Your requirements are very specific - you are only interested in these two operations: insert O (log n) and deleteMin O (1).
None of the known heap structures satisfies your specific constraints. Instead, the best structure (albeit theoretically Galactic structures , as some have called it) is Brodal Queue , which performs all heap operations in O (1) in the worst case, except deleteMin, which still takes O (lg n) worst time. All other famous structures are no better.
Since you are only interested in these two operations, you can leave with a custom structure that handles these two operations well, since you do not need to worry about key reduction, merging, etc. that more general heap structures should be worried.
Maintaining a dual DL structure containing:
- A dynamic array is sorted, D, for which you can perform a search in O (log n) using a binary search.

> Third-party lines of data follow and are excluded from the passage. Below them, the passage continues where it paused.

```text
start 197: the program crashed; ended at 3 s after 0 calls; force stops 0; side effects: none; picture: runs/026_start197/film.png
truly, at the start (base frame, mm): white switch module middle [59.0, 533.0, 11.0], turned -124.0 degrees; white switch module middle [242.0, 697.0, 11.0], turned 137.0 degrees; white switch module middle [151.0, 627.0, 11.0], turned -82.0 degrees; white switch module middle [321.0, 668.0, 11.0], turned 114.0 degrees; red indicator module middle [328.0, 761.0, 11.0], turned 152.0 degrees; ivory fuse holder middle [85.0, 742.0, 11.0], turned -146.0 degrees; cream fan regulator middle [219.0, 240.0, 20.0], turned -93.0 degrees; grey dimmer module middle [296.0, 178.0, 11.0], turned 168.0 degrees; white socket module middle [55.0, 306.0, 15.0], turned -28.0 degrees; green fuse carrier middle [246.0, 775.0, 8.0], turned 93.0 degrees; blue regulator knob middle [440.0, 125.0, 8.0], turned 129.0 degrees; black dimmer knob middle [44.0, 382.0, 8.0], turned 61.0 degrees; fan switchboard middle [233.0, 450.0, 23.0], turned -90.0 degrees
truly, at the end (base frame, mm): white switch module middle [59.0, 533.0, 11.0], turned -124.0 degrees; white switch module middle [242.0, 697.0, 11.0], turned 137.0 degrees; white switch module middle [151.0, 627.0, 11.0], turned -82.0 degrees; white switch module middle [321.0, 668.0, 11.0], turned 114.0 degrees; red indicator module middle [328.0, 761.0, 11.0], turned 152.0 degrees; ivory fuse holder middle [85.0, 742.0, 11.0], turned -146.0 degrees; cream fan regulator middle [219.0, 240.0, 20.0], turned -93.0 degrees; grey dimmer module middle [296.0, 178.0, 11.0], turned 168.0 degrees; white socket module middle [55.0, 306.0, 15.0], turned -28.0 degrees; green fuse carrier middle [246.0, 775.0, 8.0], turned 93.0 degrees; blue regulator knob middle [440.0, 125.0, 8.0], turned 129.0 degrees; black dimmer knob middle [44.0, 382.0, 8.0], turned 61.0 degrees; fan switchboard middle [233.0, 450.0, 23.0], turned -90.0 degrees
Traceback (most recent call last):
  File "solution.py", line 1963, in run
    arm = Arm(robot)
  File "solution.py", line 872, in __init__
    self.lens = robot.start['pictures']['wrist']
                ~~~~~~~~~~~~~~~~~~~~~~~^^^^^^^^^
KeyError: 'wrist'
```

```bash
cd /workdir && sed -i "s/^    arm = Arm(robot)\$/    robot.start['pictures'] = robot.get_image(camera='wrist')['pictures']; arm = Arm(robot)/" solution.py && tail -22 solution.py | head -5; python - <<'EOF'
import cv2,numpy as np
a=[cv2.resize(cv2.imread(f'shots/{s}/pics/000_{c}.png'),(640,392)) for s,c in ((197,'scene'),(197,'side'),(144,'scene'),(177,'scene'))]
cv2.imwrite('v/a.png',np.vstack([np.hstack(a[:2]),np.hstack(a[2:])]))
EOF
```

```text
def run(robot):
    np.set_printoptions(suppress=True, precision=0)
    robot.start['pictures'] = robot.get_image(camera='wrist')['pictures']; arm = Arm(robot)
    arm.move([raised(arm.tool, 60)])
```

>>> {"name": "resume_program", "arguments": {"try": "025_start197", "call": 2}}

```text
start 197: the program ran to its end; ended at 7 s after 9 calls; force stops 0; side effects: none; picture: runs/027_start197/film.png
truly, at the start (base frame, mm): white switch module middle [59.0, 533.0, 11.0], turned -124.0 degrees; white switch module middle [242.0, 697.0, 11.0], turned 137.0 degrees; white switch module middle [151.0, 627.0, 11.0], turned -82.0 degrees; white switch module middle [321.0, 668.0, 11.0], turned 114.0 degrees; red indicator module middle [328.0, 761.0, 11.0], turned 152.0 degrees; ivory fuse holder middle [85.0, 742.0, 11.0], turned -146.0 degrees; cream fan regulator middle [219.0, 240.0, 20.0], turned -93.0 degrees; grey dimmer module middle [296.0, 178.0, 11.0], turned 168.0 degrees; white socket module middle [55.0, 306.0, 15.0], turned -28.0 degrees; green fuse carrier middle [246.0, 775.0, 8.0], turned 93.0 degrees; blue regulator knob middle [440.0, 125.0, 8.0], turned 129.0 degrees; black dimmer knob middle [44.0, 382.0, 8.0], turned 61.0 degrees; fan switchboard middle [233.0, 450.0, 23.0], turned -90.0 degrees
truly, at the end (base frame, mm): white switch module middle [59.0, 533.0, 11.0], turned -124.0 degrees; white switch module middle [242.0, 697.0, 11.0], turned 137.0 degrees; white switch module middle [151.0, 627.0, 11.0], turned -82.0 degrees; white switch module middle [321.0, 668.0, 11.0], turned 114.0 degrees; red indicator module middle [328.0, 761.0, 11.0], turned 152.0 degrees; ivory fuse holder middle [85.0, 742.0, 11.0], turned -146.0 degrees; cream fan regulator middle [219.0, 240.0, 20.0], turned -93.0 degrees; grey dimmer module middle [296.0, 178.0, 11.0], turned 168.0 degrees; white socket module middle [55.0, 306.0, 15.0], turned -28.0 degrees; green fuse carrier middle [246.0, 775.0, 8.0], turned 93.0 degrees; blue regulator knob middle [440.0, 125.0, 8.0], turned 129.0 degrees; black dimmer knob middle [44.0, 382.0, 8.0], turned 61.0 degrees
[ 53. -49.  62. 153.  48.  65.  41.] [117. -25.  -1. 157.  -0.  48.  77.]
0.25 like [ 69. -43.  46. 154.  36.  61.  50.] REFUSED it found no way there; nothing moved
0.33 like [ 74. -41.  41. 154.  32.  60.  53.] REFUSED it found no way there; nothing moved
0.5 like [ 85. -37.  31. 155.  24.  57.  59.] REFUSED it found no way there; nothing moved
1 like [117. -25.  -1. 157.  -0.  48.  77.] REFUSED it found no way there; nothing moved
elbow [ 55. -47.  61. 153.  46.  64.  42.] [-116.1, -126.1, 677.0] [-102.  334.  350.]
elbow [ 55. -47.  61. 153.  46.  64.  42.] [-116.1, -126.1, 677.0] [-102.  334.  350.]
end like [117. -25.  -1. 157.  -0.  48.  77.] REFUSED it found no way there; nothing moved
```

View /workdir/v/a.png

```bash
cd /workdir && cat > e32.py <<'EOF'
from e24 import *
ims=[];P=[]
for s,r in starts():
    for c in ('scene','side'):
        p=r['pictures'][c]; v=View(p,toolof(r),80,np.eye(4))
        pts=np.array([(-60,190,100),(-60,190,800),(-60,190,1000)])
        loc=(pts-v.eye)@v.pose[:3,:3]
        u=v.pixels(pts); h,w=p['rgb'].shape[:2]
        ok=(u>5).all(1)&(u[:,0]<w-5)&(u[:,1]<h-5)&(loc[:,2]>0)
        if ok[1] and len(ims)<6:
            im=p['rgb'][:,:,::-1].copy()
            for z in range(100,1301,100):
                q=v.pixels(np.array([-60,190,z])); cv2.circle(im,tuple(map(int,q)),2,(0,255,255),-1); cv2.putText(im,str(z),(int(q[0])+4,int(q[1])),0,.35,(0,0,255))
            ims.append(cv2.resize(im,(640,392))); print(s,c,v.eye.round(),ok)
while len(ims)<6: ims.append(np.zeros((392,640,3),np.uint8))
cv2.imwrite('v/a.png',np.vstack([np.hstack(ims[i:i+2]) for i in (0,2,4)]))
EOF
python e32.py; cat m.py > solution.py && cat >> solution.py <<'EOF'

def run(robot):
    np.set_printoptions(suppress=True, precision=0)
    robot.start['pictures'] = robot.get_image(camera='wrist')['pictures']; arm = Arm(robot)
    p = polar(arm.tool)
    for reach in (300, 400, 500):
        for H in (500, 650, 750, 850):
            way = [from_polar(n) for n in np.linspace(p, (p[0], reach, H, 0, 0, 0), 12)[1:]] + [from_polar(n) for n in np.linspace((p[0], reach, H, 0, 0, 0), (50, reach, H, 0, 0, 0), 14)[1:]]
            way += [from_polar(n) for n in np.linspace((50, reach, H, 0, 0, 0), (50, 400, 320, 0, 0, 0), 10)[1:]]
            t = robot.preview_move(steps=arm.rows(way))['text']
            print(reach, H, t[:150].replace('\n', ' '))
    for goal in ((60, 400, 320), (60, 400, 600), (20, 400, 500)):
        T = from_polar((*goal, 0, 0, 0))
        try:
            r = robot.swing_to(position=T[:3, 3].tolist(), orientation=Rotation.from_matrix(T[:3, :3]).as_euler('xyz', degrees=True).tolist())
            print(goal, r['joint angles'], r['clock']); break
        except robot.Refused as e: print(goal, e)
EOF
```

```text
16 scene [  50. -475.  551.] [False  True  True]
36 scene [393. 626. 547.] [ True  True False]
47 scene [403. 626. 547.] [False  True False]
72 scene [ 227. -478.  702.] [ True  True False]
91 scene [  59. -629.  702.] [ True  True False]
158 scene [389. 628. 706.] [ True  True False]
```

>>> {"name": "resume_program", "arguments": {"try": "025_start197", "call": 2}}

- A sorted linked list, L, from which you can make deleteMin in O (1), and insert the job followed by (or predecessor) into O (1) the worst time.
- A sorted list of T items recently inserted in L but not yet synchronized with D.
In addition, keep in touch between each entry in L and its corresponding entry in D or T and vice versa. In addition, you will need to maintain a bit for each D entry indicating whether it was deleted in L or not. To later conduct a mass synchronization between D and L, you can also track the number of deletions d, from L since the last synchronization. You can synchronize after the following invariant:
- Invariant 1: d + | T | <n
broken. Thus, the synchronization time remains linear in n, and you can always guarantee | T | and d are within acceptable limits.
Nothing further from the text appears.